Também foram condenados à morte no mesmo processo o irmão mais novo de al-Assad, Maher, e o primo materno Atef Najib, que esteve presente no julgamento. As denúncias levaram em conta um material probatório que incluía 55 mil imagens de cerca de 11 mil detidos que morreram devido a tortura, fome ou execução em instalações do governo sírio, contrabandeadas por um fotógrafo da polícia militar conhecido pelo nome de código César.
Assad foi derrubado em dezembro de 2024, após uma ofensiva rebelde no país e desdobramentos da chamada "primavera árabe", e encerrou décadas de domínio da família do ex-ditador sobre a Síria.
Ainda não se sabe, no entanto, se a pena de morte contra Assad e seus familiares será cumprida.

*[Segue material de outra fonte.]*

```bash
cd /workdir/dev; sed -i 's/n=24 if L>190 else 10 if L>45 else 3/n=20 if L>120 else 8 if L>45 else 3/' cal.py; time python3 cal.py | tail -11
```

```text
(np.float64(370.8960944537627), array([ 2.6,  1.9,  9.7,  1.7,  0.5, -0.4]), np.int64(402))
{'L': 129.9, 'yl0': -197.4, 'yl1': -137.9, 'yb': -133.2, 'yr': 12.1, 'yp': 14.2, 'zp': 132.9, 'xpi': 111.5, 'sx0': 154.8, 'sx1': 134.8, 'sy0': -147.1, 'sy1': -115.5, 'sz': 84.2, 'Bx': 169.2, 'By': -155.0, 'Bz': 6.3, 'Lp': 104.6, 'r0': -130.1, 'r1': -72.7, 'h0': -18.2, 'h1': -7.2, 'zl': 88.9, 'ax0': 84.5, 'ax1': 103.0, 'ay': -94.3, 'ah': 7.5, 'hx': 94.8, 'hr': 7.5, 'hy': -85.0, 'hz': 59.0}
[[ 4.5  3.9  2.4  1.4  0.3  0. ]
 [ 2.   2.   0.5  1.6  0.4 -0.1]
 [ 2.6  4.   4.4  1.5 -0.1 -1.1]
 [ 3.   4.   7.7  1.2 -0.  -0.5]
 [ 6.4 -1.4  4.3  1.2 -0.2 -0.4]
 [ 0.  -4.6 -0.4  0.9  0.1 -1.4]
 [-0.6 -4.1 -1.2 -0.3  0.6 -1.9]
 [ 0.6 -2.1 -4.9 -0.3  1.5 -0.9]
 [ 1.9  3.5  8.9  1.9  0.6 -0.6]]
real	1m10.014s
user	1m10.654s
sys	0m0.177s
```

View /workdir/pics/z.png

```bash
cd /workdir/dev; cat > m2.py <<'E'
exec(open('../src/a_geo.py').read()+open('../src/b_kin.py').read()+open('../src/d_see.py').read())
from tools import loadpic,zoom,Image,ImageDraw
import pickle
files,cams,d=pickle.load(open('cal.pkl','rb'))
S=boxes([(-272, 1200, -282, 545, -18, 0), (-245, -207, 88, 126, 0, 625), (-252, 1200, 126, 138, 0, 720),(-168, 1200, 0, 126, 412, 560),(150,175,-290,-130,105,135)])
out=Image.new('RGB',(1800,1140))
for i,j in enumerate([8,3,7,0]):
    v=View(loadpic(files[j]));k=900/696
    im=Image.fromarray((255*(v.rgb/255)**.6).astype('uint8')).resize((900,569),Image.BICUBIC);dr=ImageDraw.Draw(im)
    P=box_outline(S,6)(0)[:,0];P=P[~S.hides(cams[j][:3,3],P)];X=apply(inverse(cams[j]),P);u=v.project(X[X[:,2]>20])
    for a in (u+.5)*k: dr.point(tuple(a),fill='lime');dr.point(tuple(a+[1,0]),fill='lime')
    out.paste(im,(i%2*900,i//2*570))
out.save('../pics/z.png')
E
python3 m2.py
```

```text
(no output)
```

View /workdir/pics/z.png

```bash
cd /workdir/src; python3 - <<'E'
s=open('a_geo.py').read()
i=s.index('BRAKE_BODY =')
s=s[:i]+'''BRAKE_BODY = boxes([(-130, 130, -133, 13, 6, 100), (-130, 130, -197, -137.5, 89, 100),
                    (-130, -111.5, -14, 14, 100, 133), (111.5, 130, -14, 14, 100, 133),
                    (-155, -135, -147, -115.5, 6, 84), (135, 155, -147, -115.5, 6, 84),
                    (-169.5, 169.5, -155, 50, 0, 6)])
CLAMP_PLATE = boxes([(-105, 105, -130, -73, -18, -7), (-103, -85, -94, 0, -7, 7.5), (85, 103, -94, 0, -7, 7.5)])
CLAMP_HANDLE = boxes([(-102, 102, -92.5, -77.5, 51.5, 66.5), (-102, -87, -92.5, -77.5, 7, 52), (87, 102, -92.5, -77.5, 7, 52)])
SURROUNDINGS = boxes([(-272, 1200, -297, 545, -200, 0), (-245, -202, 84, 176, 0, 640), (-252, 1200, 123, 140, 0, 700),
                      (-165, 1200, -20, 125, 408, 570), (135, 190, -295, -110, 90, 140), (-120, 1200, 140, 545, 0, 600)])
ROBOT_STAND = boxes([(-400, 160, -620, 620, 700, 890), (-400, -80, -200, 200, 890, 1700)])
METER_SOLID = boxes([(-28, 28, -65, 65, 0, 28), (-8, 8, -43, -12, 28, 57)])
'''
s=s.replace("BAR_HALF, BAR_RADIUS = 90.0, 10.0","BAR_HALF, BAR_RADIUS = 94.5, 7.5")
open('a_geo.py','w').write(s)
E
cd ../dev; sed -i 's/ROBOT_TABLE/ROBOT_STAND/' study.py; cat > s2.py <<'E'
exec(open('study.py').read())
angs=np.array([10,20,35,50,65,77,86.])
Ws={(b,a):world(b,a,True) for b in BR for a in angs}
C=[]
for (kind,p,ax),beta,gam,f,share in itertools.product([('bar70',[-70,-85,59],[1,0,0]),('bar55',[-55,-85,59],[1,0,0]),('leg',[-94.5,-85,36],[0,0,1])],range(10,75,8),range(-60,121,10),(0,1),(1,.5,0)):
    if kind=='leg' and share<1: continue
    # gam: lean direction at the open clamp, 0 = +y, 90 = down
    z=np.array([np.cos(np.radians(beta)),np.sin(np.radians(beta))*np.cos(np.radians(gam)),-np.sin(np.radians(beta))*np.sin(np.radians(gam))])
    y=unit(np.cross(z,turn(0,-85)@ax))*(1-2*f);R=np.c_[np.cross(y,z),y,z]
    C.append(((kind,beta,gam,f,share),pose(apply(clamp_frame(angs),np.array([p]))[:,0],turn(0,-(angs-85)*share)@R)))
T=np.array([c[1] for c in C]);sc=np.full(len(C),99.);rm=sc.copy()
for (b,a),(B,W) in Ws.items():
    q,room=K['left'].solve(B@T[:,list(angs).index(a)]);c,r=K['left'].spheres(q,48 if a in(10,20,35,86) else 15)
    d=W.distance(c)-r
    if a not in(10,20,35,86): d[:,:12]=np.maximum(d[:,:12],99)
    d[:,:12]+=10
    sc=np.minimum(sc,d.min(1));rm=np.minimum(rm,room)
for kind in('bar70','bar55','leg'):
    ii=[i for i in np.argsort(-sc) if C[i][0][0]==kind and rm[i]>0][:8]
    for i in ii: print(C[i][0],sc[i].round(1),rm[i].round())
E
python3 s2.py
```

O ex-ditador e seu irmão Maher fugiram para a Rússia enquanto insurgentes entravam na capital Damasco, em dezembro de 2024.
O novo presidente da Síria, Ahmed al-Sharaa, já havia pedido a extradição de Assad ao presidente da Rússia, Vladimir Putin, num encontro entre os dois líderes em outubro de 2025. No entanto, não houve avanço na negociação. A expectativa é de que Putin mantenha sua posição, já que o governo russo é aliado do ex-ditador e vem o apoiando desde seu período no governo sírio.